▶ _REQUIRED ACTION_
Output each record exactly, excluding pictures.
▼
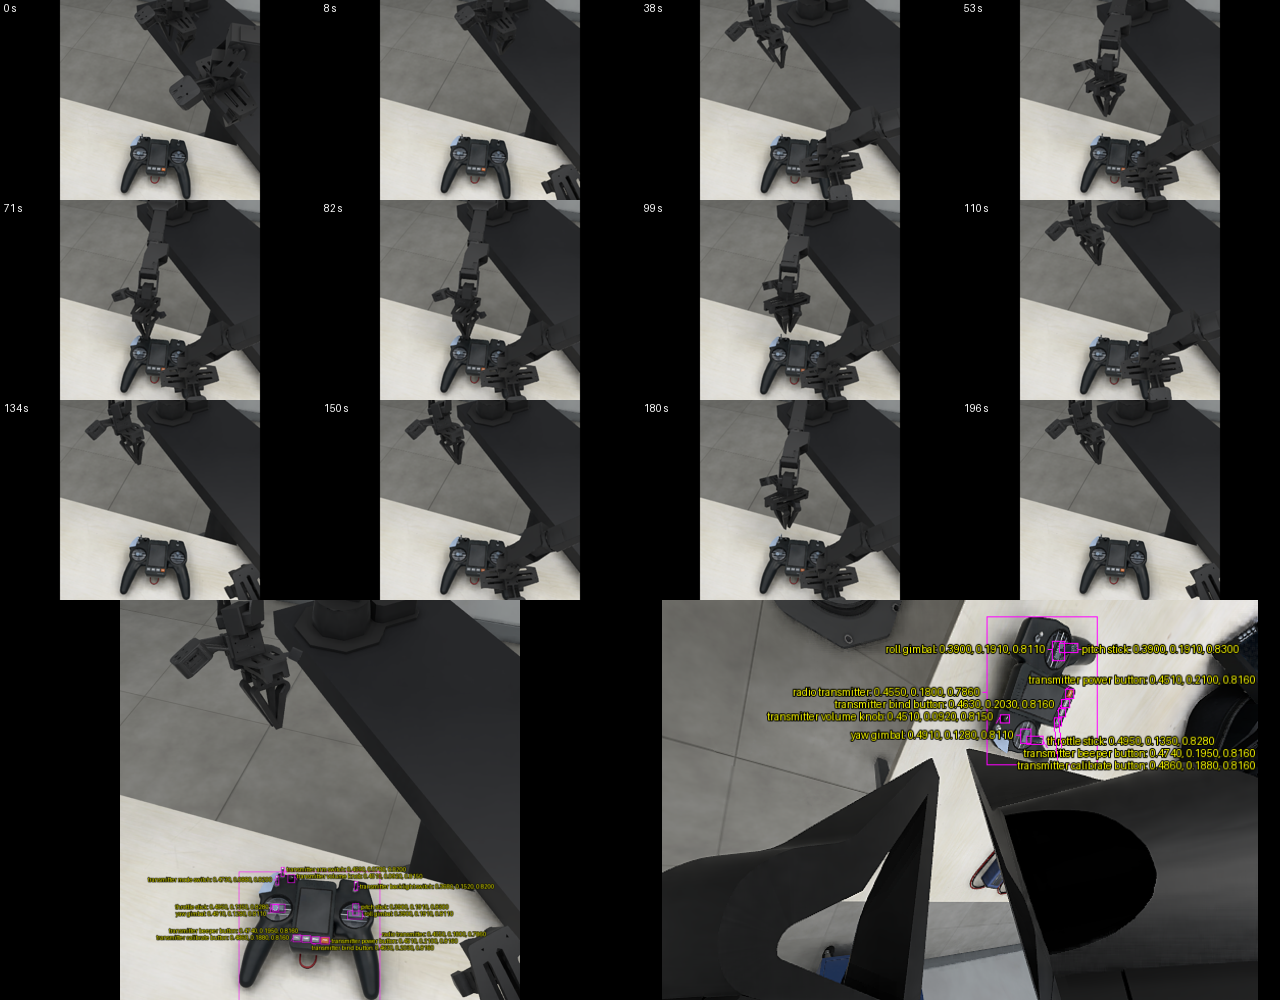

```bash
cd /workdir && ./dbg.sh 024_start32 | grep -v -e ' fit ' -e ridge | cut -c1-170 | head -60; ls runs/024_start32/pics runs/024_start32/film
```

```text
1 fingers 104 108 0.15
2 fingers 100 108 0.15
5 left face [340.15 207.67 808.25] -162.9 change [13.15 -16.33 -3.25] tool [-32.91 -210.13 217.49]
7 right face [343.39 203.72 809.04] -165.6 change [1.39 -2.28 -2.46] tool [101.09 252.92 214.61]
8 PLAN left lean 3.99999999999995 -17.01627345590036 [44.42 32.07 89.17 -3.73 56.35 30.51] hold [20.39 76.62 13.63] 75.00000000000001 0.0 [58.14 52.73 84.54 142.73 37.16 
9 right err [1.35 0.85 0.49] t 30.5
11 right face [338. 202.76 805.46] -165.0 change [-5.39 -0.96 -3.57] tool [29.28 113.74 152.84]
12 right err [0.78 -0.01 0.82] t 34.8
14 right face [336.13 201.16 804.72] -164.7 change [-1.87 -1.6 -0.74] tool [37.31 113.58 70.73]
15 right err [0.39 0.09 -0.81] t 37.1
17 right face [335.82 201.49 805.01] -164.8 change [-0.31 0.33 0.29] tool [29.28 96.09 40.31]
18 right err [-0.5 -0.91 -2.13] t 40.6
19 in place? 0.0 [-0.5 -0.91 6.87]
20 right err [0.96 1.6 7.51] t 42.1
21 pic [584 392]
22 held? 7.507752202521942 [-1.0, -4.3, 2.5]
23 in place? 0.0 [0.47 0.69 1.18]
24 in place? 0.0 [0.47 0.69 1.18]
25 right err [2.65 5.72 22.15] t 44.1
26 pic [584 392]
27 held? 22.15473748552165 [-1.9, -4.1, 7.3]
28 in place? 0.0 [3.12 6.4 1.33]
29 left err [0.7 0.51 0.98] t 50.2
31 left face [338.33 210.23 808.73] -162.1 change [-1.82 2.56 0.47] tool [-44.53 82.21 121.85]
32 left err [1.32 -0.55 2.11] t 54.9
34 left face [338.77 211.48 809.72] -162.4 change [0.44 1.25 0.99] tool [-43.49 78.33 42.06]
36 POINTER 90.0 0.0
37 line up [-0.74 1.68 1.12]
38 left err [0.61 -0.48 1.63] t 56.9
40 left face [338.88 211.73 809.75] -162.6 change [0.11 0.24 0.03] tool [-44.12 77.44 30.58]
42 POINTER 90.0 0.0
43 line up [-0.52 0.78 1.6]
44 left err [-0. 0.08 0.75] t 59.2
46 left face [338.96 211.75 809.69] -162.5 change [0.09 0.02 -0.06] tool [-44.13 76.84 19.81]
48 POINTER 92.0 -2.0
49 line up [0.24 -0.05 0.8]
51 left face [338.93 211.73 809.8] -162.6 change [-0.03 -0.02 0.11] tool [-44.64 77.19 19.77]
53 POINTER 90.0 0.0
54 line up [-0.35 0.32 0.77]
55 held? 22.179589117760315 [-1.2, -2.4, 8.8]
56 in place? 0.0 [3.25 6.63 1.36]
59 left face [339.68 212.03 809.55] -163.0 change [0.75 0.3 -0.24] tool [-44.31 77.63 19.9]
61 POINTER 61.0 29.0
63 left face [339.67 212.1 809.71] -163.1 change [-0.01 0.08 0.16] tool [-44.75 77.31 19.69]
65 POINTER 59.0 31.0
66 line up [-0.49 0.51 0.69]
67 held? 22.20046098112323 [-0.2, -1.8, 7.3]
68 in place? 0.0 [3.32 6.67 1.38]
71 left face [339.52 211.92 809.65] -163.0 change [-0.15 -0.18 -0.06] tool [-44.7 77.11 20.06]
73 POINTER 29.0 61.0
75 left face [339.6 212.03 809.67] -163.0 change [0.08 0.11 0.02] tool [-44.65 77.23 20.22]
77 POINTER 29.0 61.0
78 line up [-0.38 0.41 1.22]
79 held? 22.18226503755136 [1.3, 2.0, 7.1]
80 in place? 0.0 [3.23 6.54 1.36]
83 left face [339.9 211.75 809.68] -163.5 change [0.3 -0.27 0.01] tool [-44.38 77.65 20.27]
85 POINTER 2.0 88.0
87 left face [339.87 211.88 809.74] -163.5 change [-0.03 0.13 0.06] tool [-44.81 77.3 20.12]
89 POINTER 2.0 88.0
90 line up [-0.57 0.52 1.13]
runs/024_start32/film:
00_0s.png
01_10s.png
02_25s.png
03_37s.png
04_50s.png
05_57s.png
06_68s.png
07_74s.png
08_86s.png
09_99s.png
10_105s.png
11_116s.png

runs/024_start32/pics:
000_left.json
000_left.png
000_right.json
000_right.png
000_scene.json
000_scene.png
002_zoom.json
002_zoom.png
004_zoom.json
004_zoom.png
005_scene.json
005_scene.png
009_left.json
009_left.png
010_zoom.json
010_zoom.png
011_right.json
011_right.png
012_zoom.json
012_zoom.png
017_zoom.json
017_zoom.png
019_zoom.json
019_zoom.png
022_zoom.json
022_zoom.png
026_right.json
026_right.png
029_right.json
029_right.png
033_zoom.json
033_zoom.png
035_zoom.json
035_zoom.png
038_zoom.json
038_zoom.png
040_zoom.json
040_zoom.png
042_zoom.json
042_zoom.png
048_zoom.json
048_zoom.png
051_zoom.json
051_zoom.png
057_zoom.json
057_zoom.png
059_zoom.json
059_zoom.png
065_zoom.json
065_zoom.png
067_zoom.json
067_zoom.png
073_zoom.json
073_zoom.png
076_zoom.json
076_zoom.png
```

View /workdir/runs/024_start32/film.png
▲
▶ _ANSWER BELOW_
```bash
cd /workdir && ./dbg.sh 024_start32 | grep -v -e ' fit ' -e ridge | cut -c1-170 | head -60; ls runs/024_start32/pics runs/024_start32/film
```

```text
1 fingers 104 108 0.15
2 fingers 100 108 0.15
5 left face [340.15 207.67 808.25] -162.9 change [13.15 -16.33 -3.25] tool [-32.91 -210.13 217.49]
7 right face [343.39 203.72 809.04] -165.6 change [1.39 -2.28 -2.46] tool [101.09 252.92 214.61]
8 PLAN left lean 3.99999999999995 -17.01627345590036 [44.42 32.07 89.17 -3.73 56.35 30.51] hold [20.39 76.62 13.63] 75.00000000000001 0.0 [58.14 52.73 84.54 142.73 37.16 
9 right err [1.35 0.85 0.49] t 30.5
11 right face [338. 202.76 805.46] -165.0 change [-5.39 -0.96 -3.57] tool [29.28 113.74 152.84]
12 right err [0.78 -0.01 0.82] t 34.8
14 right face [336.13 201.16 804.72] -164.7 change [-1.87 -1.6 -0.74] tool [37.31 113.58 70.73]
15 right err [0.39 0.09 -0.81] t 37.1
17 right face [335.82 201.49 805.01] -164.8 change [-0.31 0.33 0.29] tool [29.28 96.09 40.31]
18 right err [-0.5 -0.91 -2.13] t 40.6
19 in place? 0.0 [-0.5 -0.91 6.87]
20 right err [0.96 1.6 7.51] t 42.1
21 pic [584 392]
22 held? 7.507752202521942 [-1.0, -4.3, 2.5]
23 in place? 0.0 [0.47 0.69 1.18]
24 in place? 0.0 [0.47 0.69 1.18]
25 right err [2.65 5.72 22.15] t 44.1
26 pic [584 392]
27 held? 22.15473748552165 [-1.9, -4.1, 7.3]
28 in place? 0.0 [3.12 6.4 1.33]
29 left err [0.7 0.51 0.98] t 50.2
31 left face [338.33 210.23 808.73] -162.1 change [-1.82 2.56 0.47] tool [-44.53 82.21 121.85]
32 left err [1.32 -0.55 2.11] t 54.9
34 left face [338.77 211.48 809.72] -162.4 change [0.44 1.25 0.99] tool [-43.49 78.33 42.06]
36 POINTER 90.0 0.0
37 line up [-0.74 1.68 1.12]
38 left err [0.61 -0.48 1.63] t 56.9
40 left face [338.88 211.73 809.75] -162.6 change [0.11 0.24 0.03] tool [-44.12 77.44 30.58]
42 POINTER 90.0 0.0
43 line up [-0.52 0.78 1.6]
44 left err [-0. 0.08 0.75] t 59.2
46 left face [338.96 211.75 809.69] -162.5 change [0.09 0.02 -0.06] tool [-44.13 76.84 19.81]
48 POINTER 92.0 -2.0
49 line up [0.24 -0.05 0.8]
51 left face [338.93 211.73 809.8] -162.6 change [-0.03 -0.02 0.11] tool [-44.64 77.19 19.77]
53 POINTER 90.0 0.0
54 line up [-0.35 0.32 0.77]
55 held? 22.179589117760315 [-1.2, -2.4, 8.8]
56 in place? 0.0 [3.25 6.63 1.36]
59 left face [339.68 212.03 809.55] -163.0 change [0.75 0.3 -0.24] tool [-44.31 77.63 19.9]
61 POINTER 61.0 29.0
63 left face [339.67 212.1 809.71] -163.1 change [-0.01 0.08 0.16] tool [-44.75 77.31 19.69]
65 POINTER 59.0 31.0
66 line up [-0.49 0.51 0.69]
67 held? 22.20046098112323 [-0.2, -1.8, 7.3]
68 in place? 0.0 [3.32 6.67 1.38]
71 left face [339.52 211.92 809.65] -163.0 change [-0.15 -0.18 -0.06] tool [-44.7 77.11 20.06]
73 POINTER 29.0 61.0
75 left face [339.6 212.03 809.67] -163.0 change [0.08 0.11 0.02] tool [-44.65 77.23 20.22]
77 POINTER 29.0 61.0
78 line up [-0.38 0.41 1.22]
79 held? 22.18226503755136 [1.3, 2.0, 7.1]
80 in place? 0.0 [3.23 6.54 1.36]
83 left face [339.9 211.75 809.68] -163.5 change [0.3 -0.27 0.01] tool [-44.38 77.65 20.27]
85 POINTER 2.0 88.0
87 left face [339.87 211.88 809.74] -163.5 change [-0.03 0.13 0.06] tool [-44.81 77.3 20.12]
89 POINTER 2.0 88.0
90 line up [-0.57 0.52 1.13]
runs/024_start32/film:
00_0s.png
01_10s.png
02_25s.png
03_37s.png
04_50s.png
05_57s.png
06_68s.png
07_74s.png
08_86s.png
09_99s.png
10_105s.png
11_116s.png

runs/024_start32/pics:
000_left.json
000_left.png
000_right.json
000_right.png
000_scene.json
000_scene.png
002_zoom.json
002_zoom.png
004_zoom.json
004_zoom.png
005_scene.json
005_scene.png
009_left.json
009_left.png
010_zoom.json
010_zoom.png
011_right.json
011_right.png
012_zoom.json
012_zoom.png
017_zoom.json
017_zoom.png
019_zoom.json
019_zoom.png
022_zoom.json
022_zoom.png
026_right.json
026_right.png
029_right.json
029_right.png
033_zoom.json
033_zoom.png
035_zoom.json
035_zoom.png
038_zoom.json
038_zoom.png
040_zoom.json
040_zoom.png
042_zoom.json
042_zoom.png
048_zoom.json
048_zoom.png
051_zoom.json
051_zoom.png
057_zoom.json
057_zoom.png
059_zoom.json
059_zoom.png
065_zoom.json
065_zoom.png
067_zoom.json
067_zoom.png
073_zoom.json
073_zoom.png
076_zoom.json
076_zoom.png
```

View /workdir/runs/024_start32/film.png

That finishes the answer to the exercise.